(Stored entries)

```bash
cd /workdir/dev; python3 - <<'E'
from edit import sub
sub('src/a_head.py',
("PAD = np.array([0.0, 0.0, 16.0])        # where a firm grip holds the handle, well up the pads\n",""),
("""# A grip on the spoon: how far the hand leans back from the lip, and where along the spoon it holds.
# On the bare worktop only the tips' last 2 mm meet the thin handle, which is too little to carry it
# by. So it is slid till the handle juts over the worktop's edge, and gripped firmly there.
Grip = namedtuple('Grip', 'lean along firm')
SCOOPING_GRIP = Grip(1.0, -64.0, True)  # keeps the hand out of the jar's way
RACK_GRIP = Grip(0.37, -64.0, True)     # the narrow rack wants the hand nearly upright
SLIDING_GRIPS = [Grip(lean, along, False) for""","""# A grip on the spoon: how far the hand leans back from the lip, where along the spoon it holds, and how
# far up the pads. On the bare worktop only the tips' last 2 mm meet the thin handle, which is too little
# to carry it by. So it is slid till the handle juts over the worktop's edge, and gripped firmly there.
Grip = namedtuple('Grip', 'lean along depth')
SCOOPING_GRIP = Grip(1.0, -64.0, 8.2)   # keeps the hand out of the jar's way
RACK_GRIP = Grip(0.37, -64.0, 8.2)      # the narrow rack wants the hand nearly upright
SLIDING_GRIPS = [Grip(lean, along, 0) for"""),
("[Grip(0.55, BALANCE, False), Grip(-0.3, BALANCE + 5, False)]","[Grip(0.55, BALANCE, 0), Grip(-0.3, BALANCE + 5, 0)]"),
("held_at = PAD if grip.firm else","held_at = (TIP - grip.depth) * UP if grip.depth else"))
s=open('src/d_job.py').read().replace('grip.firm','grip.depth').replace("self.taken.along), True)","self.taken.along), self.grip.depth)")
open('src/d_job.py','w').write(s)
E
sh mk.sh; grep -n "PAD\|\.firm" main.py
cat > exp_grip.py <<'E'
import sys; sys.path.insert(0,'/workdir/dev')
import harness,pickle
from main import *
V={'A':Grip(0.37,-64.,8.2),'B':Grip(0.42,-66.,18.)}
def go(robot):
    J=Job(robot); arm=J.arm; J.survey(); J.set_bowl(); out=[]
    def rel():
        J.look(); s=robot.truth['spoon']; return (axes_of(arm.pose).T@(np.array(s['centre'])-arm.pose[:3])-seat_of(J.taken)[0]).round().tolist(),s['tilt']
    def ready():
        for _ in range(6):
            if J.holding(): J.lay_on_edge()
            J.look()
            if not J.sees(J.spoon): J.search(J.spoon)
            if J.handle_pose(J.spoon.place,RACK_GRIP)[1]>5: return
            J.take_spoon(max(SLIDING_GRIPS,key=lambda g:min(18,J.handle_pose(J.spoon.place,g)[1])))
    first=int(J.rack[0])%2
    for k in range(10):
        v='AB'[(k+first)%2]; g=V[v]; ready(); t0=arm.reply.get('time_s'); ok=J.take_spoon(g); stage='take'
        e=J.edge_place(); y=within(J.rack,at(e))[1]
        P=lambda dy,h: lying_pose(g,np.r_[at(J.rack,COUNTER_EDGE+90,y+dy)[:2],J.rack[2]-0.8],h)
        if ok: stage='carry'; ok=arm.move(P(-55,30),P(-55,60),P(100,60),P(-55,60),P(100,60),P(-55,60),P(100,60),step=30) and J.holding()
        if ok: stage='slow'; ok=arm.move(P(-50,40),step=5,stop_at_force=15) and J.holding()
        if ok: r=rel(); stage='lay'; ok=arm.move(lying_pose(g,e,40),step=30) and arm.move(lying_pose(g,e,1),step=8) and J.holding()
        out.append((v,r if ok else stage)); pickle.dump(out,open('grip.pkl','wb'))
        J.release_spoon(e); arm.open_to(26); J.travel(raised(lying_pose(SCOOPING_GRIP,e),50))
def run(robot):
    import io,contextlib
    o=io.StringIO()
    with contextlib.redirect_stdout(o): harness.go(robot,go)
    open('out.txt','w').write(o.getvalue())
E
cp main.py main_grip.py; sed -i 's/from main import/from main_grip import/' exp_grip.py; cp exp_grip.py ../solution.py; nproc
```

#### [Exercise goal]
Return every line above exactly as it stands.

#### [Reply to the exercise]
```bash
cd /workdir/dev; python3 - <<'E'
from edit import sub
sub('src/a_head.py',
("PAD = np.array([0.0, 0.0, 16.0])        # where a firm grip holds the handle, well up the pads\n",""),
("""# A grip on the spoon: how far the hand leans back from the lip, and where along the spoon it holds.
# On the bare worktop only the tips' last 2 mm meet the thin handle, which is too little to carry it
# by. So it is slid till the handle juts over the worktop's edge, and gripped firmly there.
Grip = namedtuple('Grip', 'lean along firm')
SCOOPING_GRIP = Grip(1.0, -64.0, True)  # keeps the hand out of the jar's way
RACK_GRIP = Grip(0.37, -64.0, True)     # the narrow rack wants the hand nearly upright
SLIDING_GRIPS = [Grip(lean, along, False) for""","""# A grip on the spoon: how far the hand leans back from the lip, where along the spoon it holds, and how
# far up the pads. On the bare worktop only the tips' last 2 mm meet the thin handle, which is too little
# to carry it by. So it is slid till the handle juts over the worktop's edge, and gripped firmly there.
Grip = namedtuple('Grip', 'lean along depth')
SCOOPING_GRIP = Grip(1.0, -64.0, 8.2)   # keeps the hand out of the jar's way
RACK_GRIP = Grip(0.37, -64.0, 8.2)      # the narrow rack wants the hand nearly upright
SLIDING_GRIPS = [Grip(lean, along, 0) for"""),
("[Grip(0.55, BALANCE, False), Grip(-0.3, BALANCE + 5, False)]","[Grip(0.55, BALANCE, 0), Grip(-0.3, BALANCE + 5, 0)]"),
("held_at = PAD if grip.firm else","held_at = (TIP - grip.depth) * UP if grip.depth else"))
s=open('src/d_job.py').read().replace('grip.firm','grip.depth').replace("self.taken.along), True)","self.taken.along), self.grip.depth)")
open('src/d_job.py','w').write(s)
E
sh mk.sh; grep -n "PAD\|\.firm" main.py
cat > exp_grip.py <<'E'
import sys; sys.path.insert(0,'/workdir/dev')
import harness,pickle
from main import *
V={'A':Grip(0.37,-64.,8.2),'B':Grip(0.42,-66.,18.)}
def go(robot):
    J=Job(robot); arm=J.arm; J.survey(); J.set_bowl(); out=[]
    def rel():
        J.look(); s=robot.truth['spoon']; return (axes_of(arm.pose).T@(np.array(s['centre'])-arm.pose[:3])-seat_of(J.taken)[0]).round().tolist(),s['tilt']
    def ready():
        for _ in range(6):
            if J.holding(): J.lay_on_edge()
            J.look()
            if not J.sees(J.spoon): J.search(J.spoon)
            if J.handle_pose(J.spoon.place,RACK_GRIP)[1]>5: return
            J.take_spoon(max(SLIDING_GRIPS,key=lambda g:min(18,J.handle_pose(J.spoon.place,g)[1])))
    first=int(J.rack[0])%2
    for k in range(10):
        v='AB'[(k+first)%2]; g=V[v]; ready(); t0=arm.reply.get('time_s'); ok=J.take_spoon(g); stage='take'
        e=J.edge_place(); y=within(J.rack,at(e))[1]
        P=lambda dy,h: lying_pose(g,np.r_[at(J.rack,COUNTER_EDGE+90,y+dy)[:2],J.rack[2]-0.8],h)
        if ok: stage='carry'; ok=arm.move(P(-55,30),P(-55,60),P(100,60),P(-55,60),P(100,60),P(-55,60),P(100,60),step=30) and J.holding()
        if ok: stage='slow'; ok=arm.move(P(-50,40),step=5,stop_at_force=15) and J.holding()
        if ok: r=rel(); stage='lay'; ok=arm.move(lying_pose(g,e,40),step=30) and arm.move(lying_pose(g,e,1),step=8) and J.holding()
        out.append((v,r if ok else stage)); pickle.dump(out,open('grip.pkl','wb'))
        J.release_spoon(e); arm.open_to(26); J.travel(raised(lying_pose(SCOOPING_GRIP,e),50))
def run(robot):
    import io,contextlib
    o=io.StringIO()
    with contextlib.redirect_stdout(o): harness.go(robot,go)
    open('out.txt','w').write(o.getvalue())
E
cp main.py main_grip.py; sed -i 's/from main import/from main_grip import/' exp_grip.py; cp exp_grip.py ../solution.py; nproc
```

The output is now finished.